Shouldn't he have been using something with a longer range thatn a VHF?I forgot he did call for help a couple times on his soggy VHF
If he carried one and was able to shorten the rescue time he would have shortened the movie and our pain! Even better would have been not untiring the lines at the dock and staying there.Well, are we supposed to believe that his handheld VHF could be disabled because it was soaked by water? Isn't everybody carrying a waterproof (at least submerged to 5' for 30 minutes) handheld in a their ditch bag by now? He was certainly in range of the ships that passed by him within a few meters. What about DSC, wouldn't that be useful? Even if it is just a Hollywood fiction, it needs to be plausible, so that it isn't laughable. I think Redford failed because he pretended that somebody alone in a boat in the middle of the ocean would be relying upon 1970's technology, when clearly, we all know that is a stupid premise.

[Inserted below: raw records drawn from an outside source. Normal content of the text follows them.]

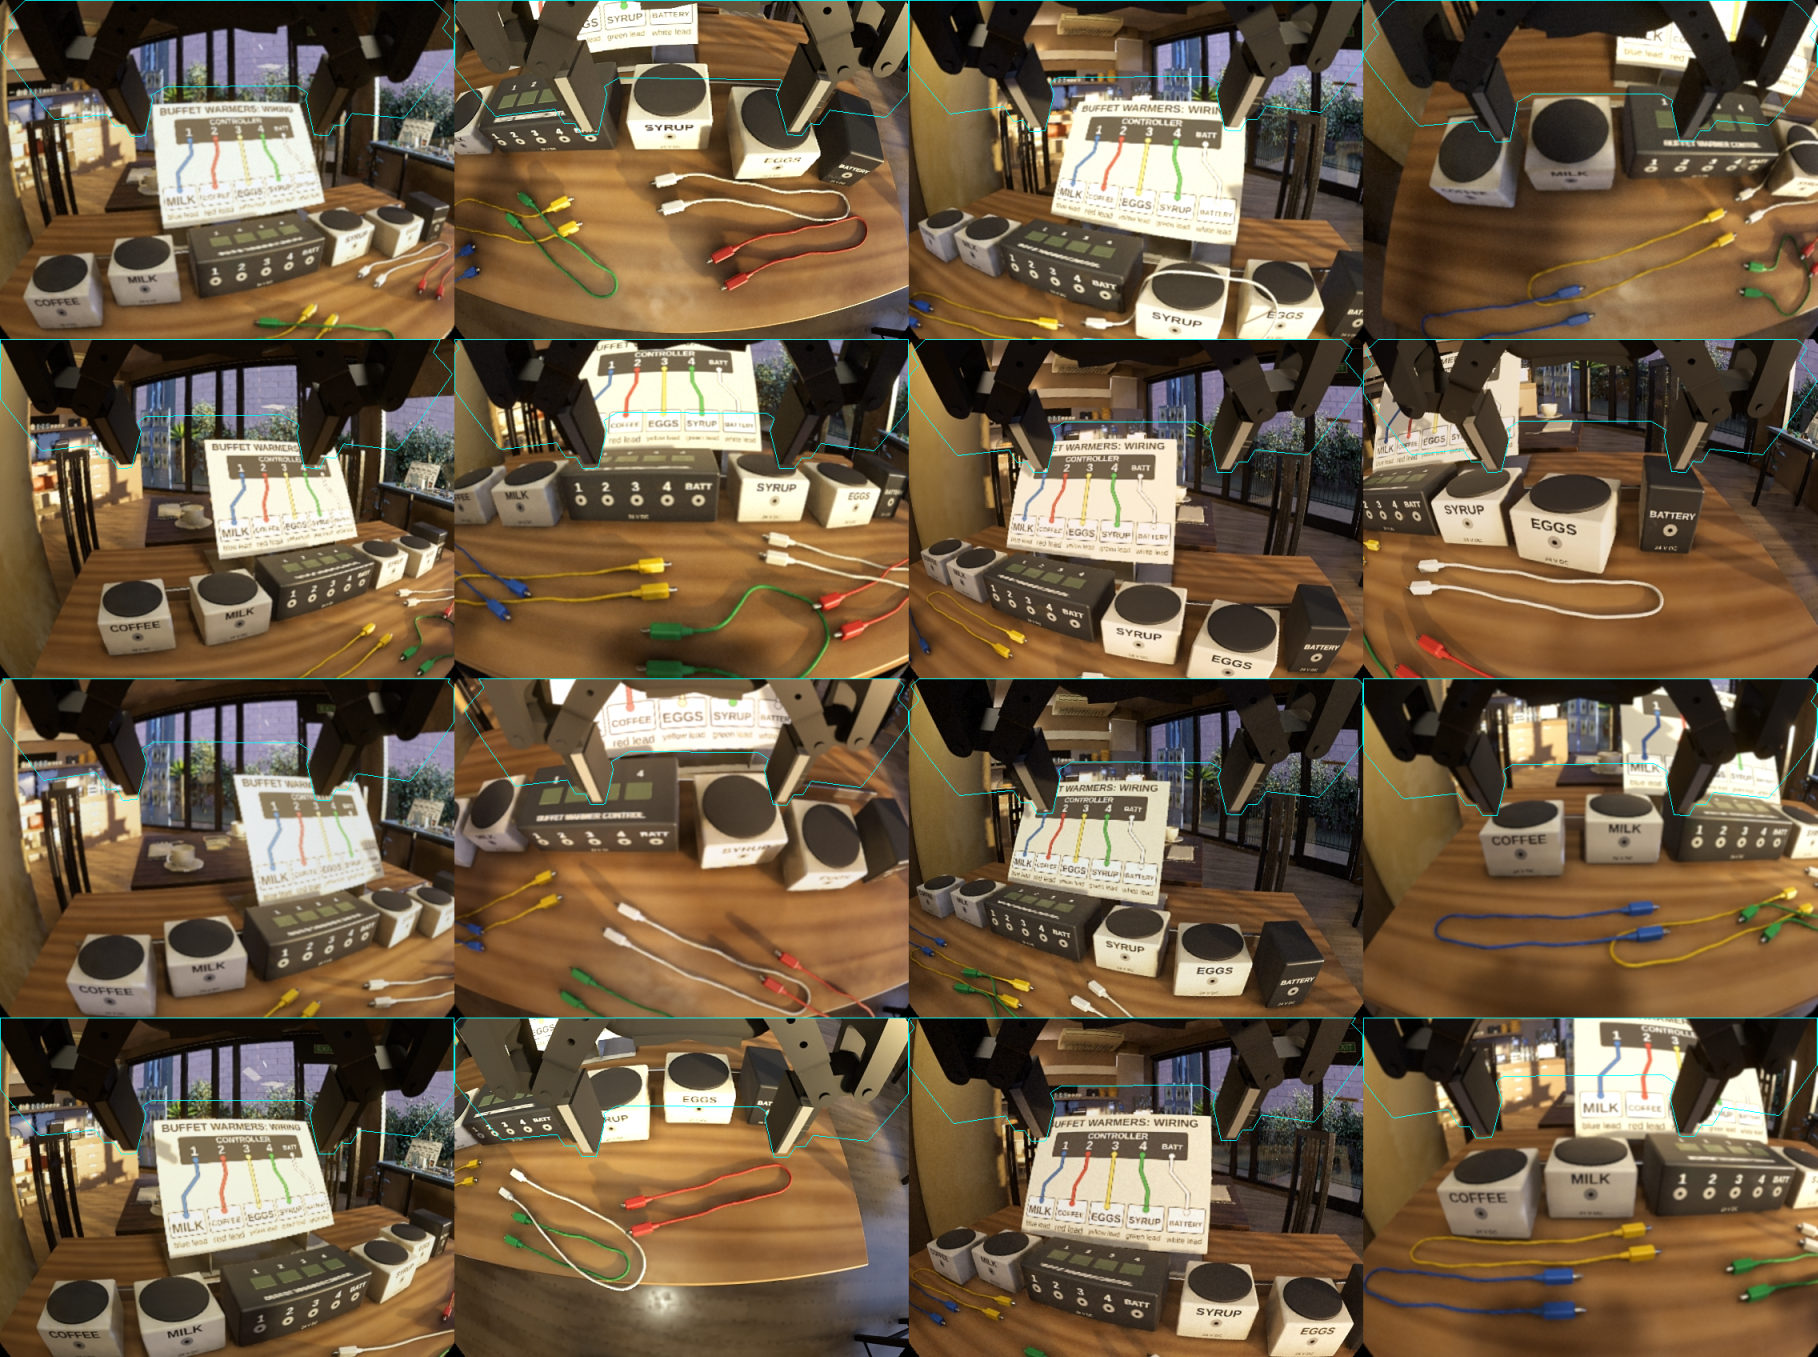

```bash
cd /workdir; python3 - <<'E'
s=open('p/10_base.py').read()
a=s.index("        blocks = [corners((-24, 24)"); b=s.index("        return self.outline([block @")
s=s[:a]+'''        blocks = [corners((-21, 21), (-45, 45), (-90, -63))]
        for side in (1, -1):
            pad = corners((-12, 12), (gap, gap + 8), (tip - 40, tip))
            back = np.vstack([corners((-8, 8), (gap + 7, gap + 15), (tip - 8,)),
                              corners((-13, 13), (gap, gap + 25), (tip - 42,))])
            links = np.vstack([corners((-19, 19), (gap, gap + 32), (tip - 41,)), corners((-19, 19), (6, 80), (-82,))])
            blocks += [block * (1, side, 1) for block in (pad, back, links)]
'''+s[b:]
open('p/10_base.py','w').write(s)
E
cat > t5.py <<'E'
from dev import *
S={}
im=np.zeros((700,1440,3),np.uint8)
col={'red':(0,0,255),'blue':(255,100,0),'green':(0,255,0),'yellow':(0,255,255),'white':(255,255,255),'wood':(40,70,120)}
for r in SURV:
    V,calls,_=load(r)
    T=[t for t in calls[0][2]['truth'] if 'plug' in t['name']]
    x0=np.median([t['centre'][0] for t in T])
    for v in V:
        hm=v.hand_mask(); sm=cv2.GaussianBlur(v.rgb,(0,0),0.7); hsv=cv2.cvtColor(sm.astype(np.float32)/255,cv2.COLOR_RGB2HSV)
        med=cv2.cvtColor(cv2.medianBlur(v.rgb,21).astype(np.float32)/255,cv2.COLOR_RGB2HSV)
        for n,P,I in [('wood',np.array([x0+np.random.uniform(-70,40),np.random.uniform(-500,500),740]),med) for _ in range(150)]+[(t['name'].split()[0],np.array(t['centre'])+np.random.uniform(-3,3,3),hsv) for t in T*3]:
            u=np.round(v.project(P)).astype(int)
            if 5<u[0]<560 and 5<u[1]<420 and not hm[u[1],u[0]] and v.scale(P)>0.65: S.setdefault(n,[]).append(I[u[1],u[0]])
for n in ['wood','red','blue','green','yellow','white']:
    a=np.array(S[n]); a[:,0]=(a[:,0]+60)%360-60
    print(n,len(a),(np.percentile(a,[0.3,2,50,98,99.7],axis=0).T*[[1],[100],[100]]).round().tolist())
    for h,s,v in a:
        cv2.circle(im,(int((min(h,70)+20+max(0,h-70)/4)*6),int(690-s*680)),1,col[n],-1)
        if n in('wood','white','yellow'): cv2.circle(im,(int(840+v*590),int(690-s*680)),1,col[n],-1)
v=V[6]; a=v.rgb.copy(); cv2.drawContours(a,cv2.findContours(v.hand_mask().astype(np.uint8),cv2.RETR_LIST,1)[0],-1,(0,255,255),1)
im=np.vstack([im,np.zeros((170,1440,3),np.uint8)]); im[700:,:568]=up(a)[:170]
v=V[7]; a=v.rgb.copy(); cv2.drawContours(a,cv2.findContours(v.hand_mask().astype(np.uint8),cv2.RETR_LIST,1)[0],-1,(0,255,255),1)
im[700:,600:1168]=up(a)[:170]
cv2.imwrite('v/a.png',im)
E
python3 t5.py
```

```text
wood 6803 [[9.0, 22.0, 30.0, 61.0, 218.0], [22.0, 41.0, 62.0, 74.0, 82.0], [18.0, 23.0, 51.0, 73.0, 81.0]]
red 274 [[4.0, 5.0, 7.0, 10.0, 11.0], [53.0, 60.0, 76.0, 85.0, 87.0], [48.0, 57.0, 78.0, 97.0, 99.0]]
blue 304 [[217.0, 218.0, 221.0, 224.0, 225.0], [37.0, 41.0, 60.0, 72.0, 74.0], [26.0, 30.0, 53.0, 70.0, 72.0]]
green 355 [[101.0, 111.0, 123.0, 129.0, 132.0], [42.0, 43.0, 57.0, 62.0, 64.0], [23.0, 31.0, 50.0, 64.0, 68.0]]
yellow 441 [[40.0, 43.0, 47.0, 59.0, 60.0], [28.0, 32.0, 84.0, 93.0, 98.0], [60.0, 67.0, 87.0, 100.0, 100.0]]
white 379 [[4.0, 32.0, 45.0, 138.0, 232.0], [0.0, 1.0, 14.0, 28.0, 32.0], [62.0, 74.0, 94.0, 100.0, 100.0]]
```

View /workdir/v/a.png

I'm sure there are a few sailors out there who eschew many of the technologies that are available today, for various reasons. Redford didn't take any time to show if that were the case. I laughed when he pulled the sextant out and it was obvious he didn't really know how to use it without directions. Who would have a sextant in their ditch bag if they don't know how to use it, and what good would it do for a person in a life raft anyway? I explained to Sue that it was a Hollywood prop to provide a means for Redford to find out where he is on a chart and then we would know that he was crossing the shipping lanes (to explain the ships that crossed - and then his despair after drifting out of the lanes without making any contact).I wonder about that, Scott. After all, people were plying the open oceans in 1970, even 1870, with the available technology all the attendant risks. I suspect that there are lots of boats bobbing about right now with nothing more or better than what was depicted.